No entanto, "se trata de um avião ainda em desenvolvimento e que jamais foi testado em combate", indicou a comissão. No caso do Rafale, da empresa francesa Dassault, os 36 aviões custariam US$ 8,2 bilhões, enquanto os F-18 sairiam por US$ 5,4 bilhões.
Segundo a revista, os Rafales também possuem outra desvantagem em relação aos F-18, o custo da hora de voo, já que o dos franceses é calculado em US$ 20 mil, o dobro dos F-18.

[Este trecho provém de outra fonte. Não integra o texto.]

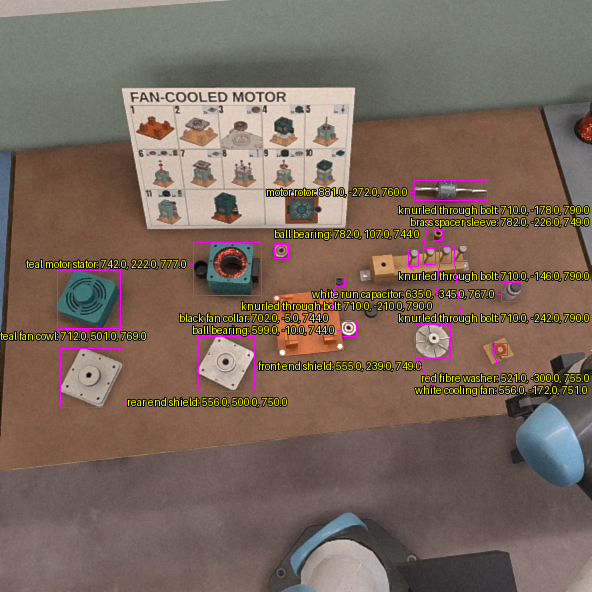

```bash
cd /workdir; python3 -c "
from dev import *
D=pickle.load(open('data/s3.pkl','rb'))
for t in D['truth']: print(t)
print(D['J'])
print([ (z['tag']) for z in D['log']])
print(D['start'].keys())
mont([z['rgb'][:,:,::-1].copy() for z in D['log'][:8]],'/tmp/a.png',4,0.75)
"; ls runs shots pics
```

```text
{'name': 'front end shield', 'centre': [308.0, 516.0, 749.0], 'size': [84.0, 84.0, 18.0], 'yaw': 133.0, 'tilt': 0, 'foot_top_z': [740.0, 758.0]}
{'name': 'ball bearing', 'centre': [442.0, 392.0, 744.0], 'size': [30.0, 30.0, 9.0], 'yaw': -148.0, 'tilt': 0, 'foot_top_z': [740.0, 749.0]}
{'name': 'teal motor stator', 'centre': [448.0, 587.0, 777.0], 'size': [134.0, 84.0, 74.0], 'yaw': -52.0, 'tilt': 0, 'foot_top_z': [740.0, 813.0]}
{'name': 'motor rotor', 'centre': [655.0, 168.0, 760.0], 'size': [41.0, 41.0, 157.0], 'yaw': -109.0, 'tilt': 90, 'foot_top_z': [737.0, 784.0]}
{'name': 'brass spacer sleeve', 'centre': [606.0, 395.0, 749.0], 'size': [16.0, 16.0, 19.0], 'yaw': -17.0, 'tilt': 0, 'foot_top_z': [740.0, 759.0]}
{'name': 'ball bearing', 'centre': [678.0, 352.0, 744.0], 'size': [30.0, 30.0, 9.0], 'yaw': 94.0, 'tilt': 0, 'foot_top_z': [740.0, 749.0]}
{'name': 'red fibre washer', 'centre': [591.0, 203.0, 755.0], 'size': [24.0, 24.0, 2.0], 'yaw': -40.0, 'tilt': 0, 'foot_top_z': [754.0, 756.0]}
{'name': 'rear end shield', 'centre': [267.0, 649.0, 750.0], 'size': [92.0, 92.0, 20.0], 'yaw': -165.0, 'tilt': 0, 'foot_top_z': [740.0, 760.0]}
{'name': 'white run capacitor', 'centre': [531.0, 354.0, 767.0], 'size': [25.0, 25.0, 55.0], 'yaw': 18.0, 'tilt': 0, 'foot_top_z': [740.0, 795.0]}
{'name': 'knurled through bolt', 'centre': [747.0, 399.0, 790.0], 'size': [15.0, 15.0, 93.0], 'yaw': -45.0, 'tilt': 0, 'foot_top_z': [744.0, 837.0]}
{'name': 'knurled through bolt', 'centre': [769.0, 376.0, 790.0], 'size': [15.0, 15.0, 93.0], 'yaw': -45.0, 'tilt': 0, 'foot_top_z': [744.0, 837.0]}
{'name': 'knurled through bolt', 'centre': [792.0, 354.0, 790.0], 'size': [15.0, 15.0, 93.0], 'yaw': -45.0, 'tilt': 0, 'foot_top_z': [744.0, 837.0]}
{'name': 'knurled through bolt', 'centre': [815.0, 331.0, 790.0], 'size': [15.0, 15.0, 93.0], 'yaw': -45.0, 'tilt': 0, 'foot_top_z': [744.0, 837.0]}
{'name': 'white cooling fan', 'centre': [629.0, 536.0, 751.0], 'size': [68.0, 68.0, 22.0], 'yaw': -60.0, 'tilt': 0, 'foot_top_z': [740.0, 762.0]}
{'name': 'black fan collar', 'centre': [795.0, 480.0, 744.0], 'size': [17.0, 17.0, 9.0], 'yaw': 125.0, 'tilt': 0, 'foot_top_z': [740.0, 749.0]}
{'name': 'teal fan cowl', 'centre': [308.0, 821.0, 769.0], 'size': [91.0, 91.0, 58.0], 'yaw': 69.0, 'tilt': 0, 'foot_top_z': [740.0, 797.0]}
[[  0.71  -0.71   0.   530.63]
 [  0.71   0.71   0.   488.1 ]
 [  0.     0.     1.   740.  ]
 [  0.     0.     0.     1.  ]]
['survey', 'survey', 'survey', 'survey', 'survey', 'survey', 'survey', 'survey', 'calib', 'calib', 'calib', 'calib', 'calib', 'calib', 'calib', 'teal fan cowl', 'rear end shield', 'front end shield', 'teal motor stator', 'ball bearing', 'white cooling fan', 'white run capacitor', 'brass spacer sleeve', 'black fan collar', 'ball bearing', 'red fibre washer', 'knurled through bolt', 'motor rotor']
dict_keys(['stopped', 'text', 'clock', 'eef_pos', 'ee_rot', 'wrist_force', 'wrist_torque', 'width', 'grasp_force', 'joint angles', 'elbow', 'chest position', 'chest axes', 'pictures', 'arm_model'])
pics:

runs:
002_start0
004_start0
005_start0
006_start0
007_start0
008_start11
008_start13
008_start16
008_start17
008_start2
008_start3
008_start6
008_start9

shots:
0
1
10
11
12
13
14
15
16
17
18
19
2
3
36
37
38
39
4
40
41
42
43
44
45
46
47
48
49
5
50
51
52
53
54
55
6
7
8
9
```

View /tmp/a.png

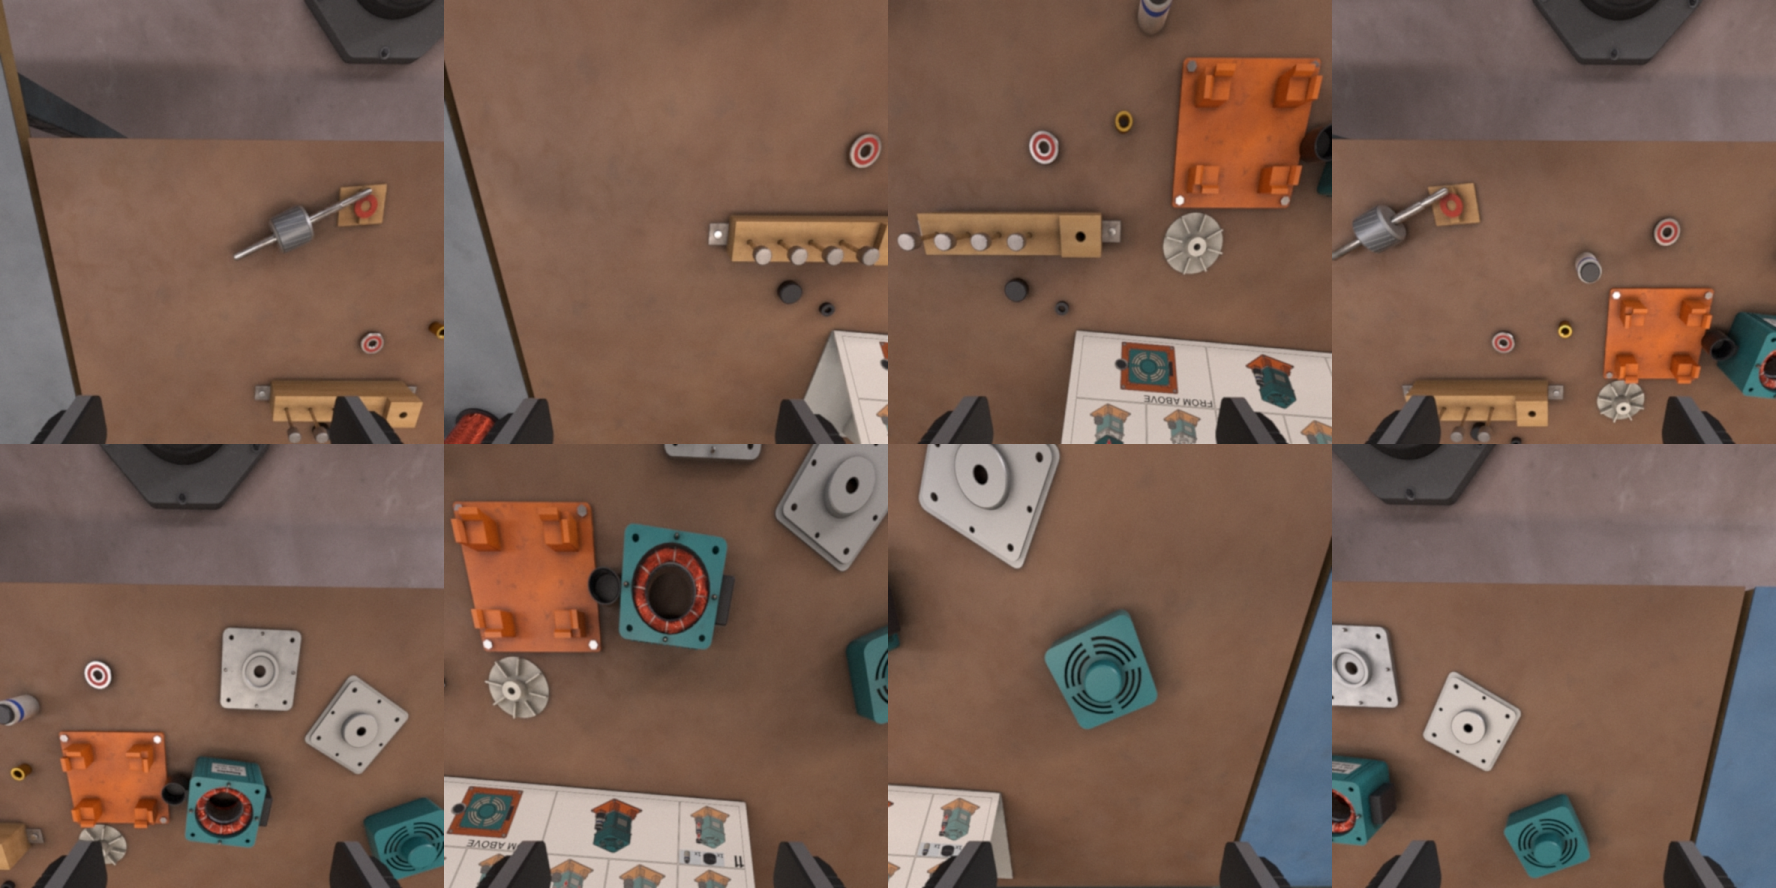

O documento obtido pela "Istoé" também sustenta que a Boeing se comprometerá com a exigência de transferência de tecnologia para concretizar o negócio e que, além disso, também teria oferecido a abertura de um centro de alta tecnologia no Brasil, caso seja favorecida.
A licitação, que devia haver sido definida há mais de dois anos, encontra-se suspensa por causa dos cortes orçamentários anunciados pelo governo para atenuar os impactos da crise mundial.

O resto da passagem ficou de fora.